Reste un levier à mentionner et actionner, pour mettre fin à la pénurie du personnel : revaloriser l'apprentissage. « Il faudrait que tout le monde, au collège et au lycée, prenne conscience que l'apprentissage fait partie du panel de formations disponibles pour tous les jeunes, se désole Jean-François Tostivint. Y compris les parents, qui disent “passe ton bac d'abord” et envoient les jeunes faire des choses qui ne leur plaisent pas. » Régis Marcon, qui fait également partie de ceux qui pensent que « même un jeune avec un 15/20 peut être orienté vers l'apprentissage » , a fait plusieurs suggestions dans ce sens dans son rapport. Il insiste notamment sur le fait que la voie professionnelle devrait être présentée comme une voie d'excellence dès le début de la scolarité et sur la mise en place de parcours ayant une double finalité. « Il faut que le jeune puisse se chercher, qu'il rentre d'abord dans une famille de métiers, qu'il puisse tâtonner pendant un an, explique le chef Marcon. Et qu'il ait ensuite la possibilité soit d'entrer dans un système d'apprentissage, soit de continuer vers des études plus poussées. » Ce qui permettrait de ne pas donner à des jeunes l'impression qu'ils doivent faire à 14 ans un choix inéluctable entre vie active et poursuite des études. Pour une réponse plus immédiate au problème de recrutement, Régis Marcon ajoute qu' « un travail de formation continue pourrait être mis en place pour accueillir tout en formant les immigrés qui sont en recherche d'emploi. »
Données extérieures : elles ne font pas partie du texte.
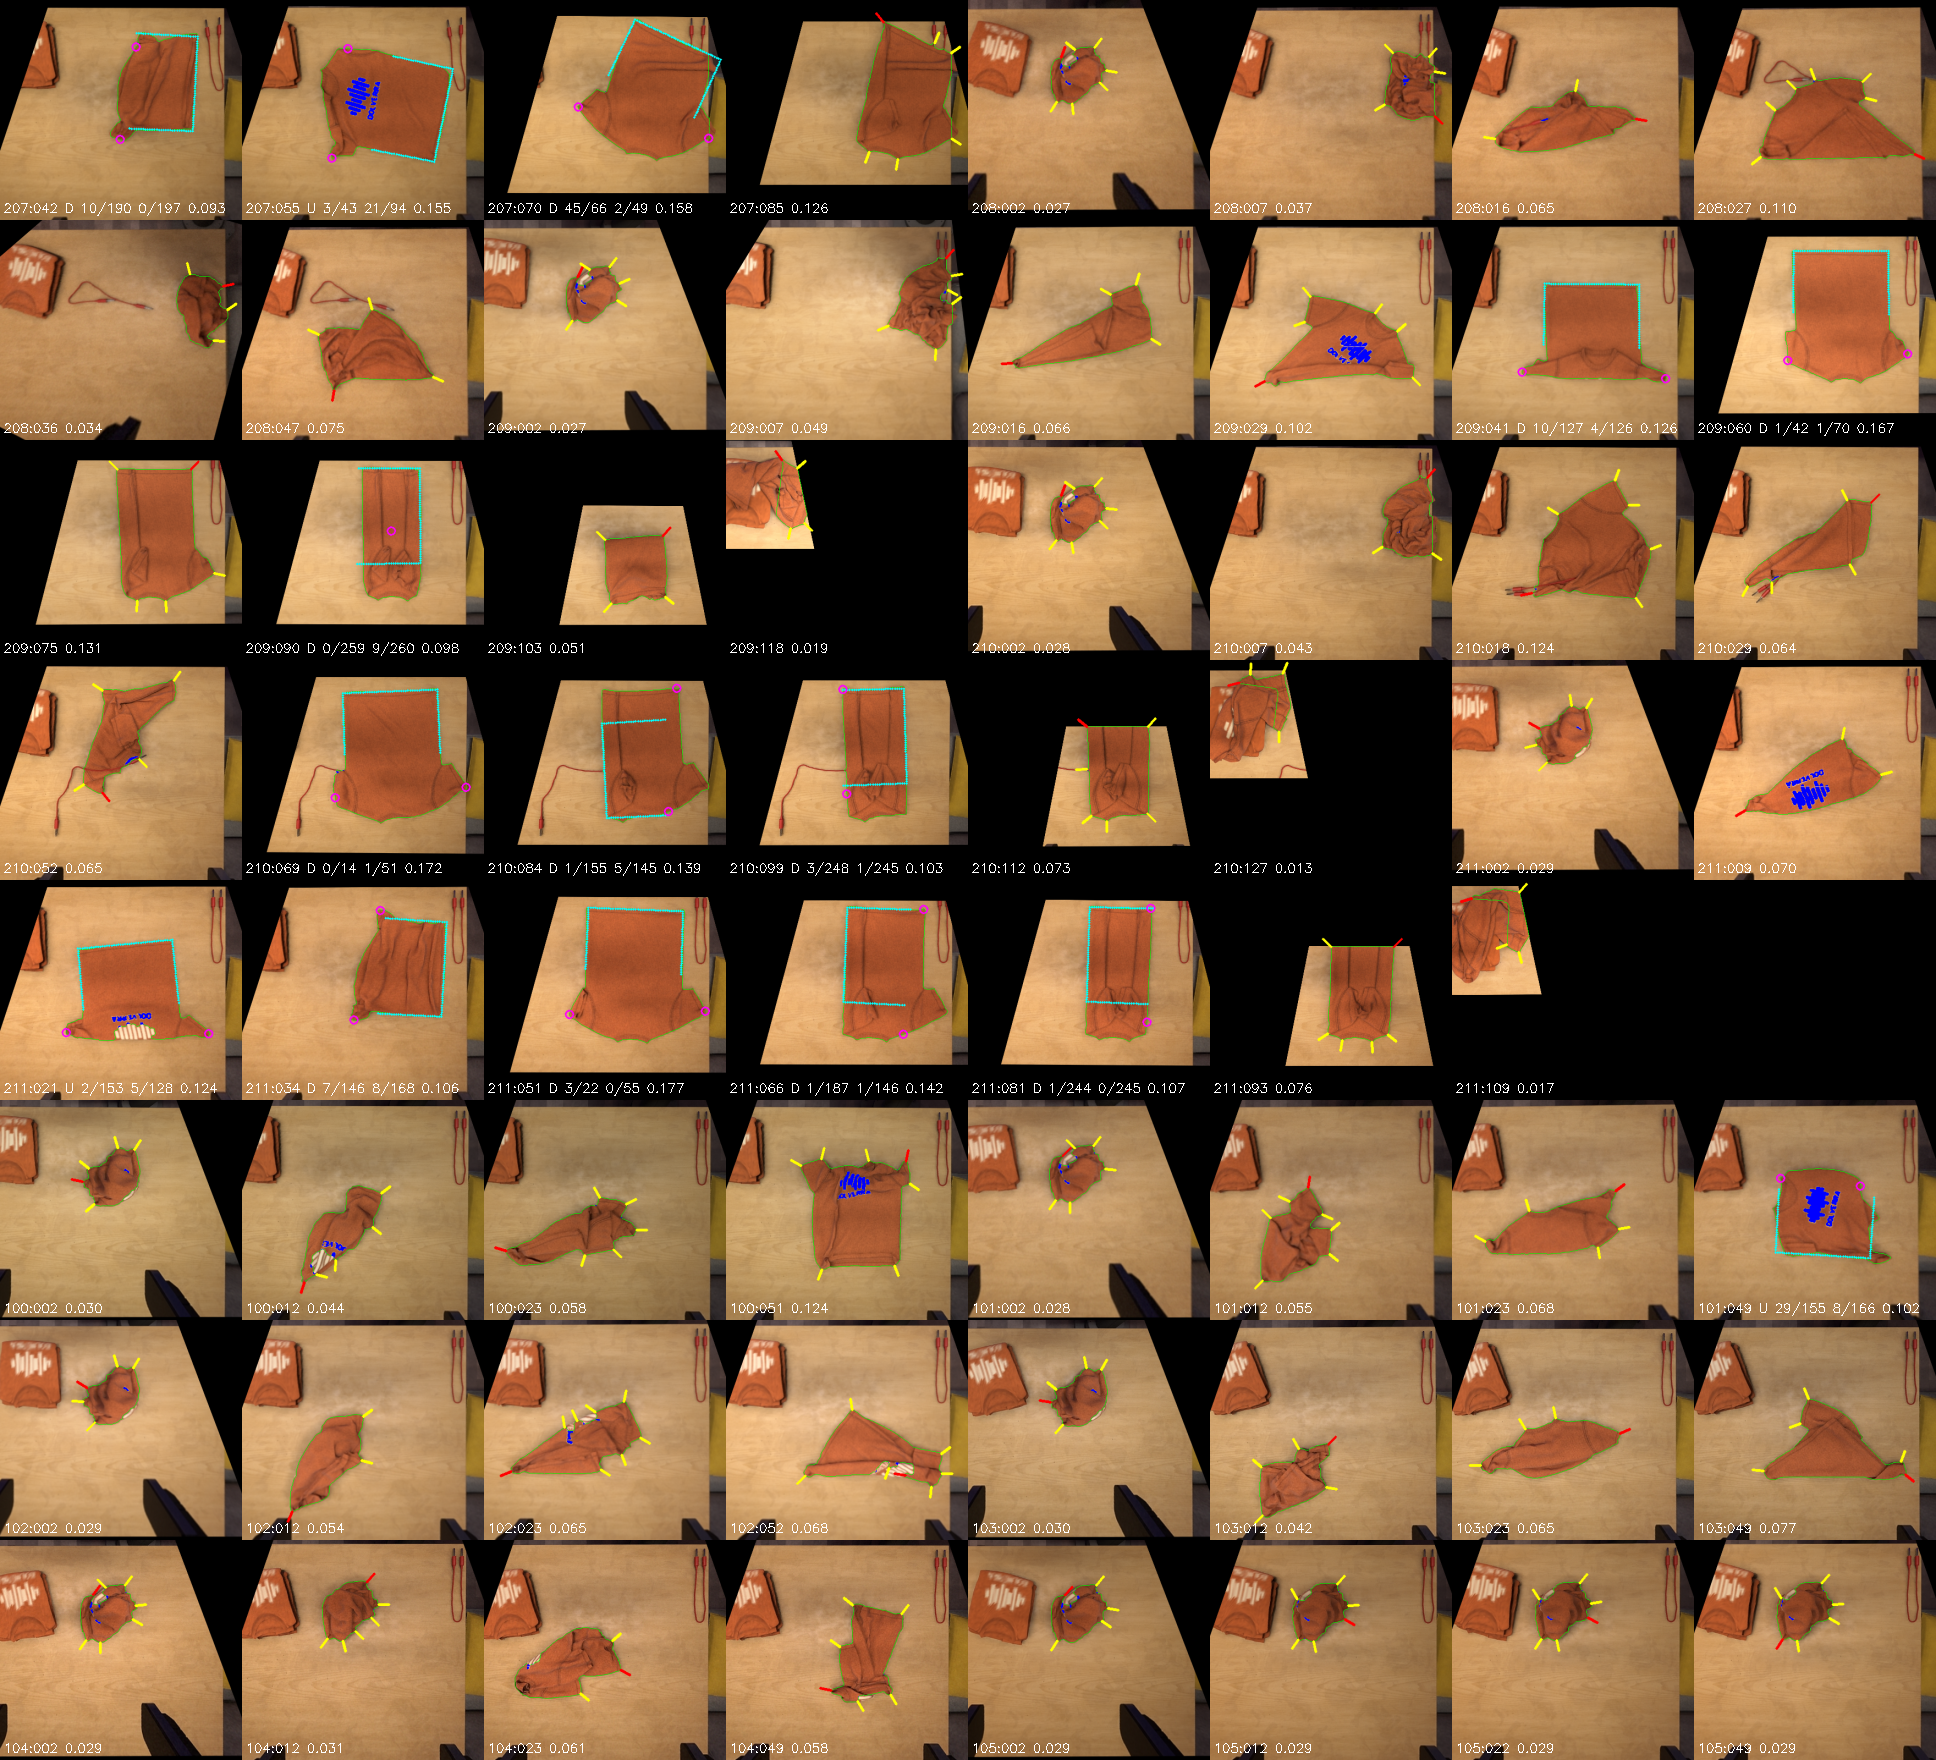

Régis Macron, corédacteur d'un rapport sur la voie professionnelle scolaire pour le ministère de l'éducation nationale

Régis Macron, corédacteur d'un rapport sur la voie professionnelle scolaire pour le ministère de l'éducation nationale

Nouvelle loi : ce qui change pour les employeurs

La loi Avenir professionnel du 5 septembre 2018 instaure une réforme de la formation par apprentissage. Ainsi, l'âge maximum d'un apprenti passe de 26 ans à 29 ans révolus, tandis que la durée minimale du contrat est abaissée à six mois. Cette durée peut également être plus courte que celle du cycle de formation, si les compétences initiales de l'apprenti ou celles qu'il a pu acquérir lors d'une mobilité à l'étranger, d'un service civique, etc., le justifient. Autre nouveauté : le contrat peut débuter à n'importe quel moment de l'année. En outre, les diverses primes versées aux employeurs sont supprimées et remplacées par une prime unique, qui s'applique aux contrats conclus après le 1er janvier 2019 dans les entreprises de moins de 250 salariés. Cette prime est plafonnée à 4 125 € lors de la première année du contrat, à 2 000 € pour la deuxième et 1 200 € pour la troisième et l'éventuelle quatrième. Pour bénéficier de cette aide, l'employeur devra faire enregistrer le contrat auprès de la chambre consulaire compétente. Mais à partir de 2020, il suffira de déposer le contrat auprès de l'opérateur de compétences concerné. La conclusion d'un contrat d'apprentissage est donc simplifiée, de même que sa rupture… pour l'apprenti. Celui-ci peut en effet rompre le contrat n'importe quand, après respect d'un préavis et sollicitation d'un médiateur de la chambre des métiers et de l'artisanat. L'employeur, lui, ne peut décider unilatéralement d'une rupture que durant les quarante-cinq premiers jours de formation en entreprise. Les seules exceptions sont les inaptitudes médicales et les fautes graves de l'apprenti. À noter : l'exclusion de l'apprenti de son CFA est une cause réelle et sérieuse de licenciement.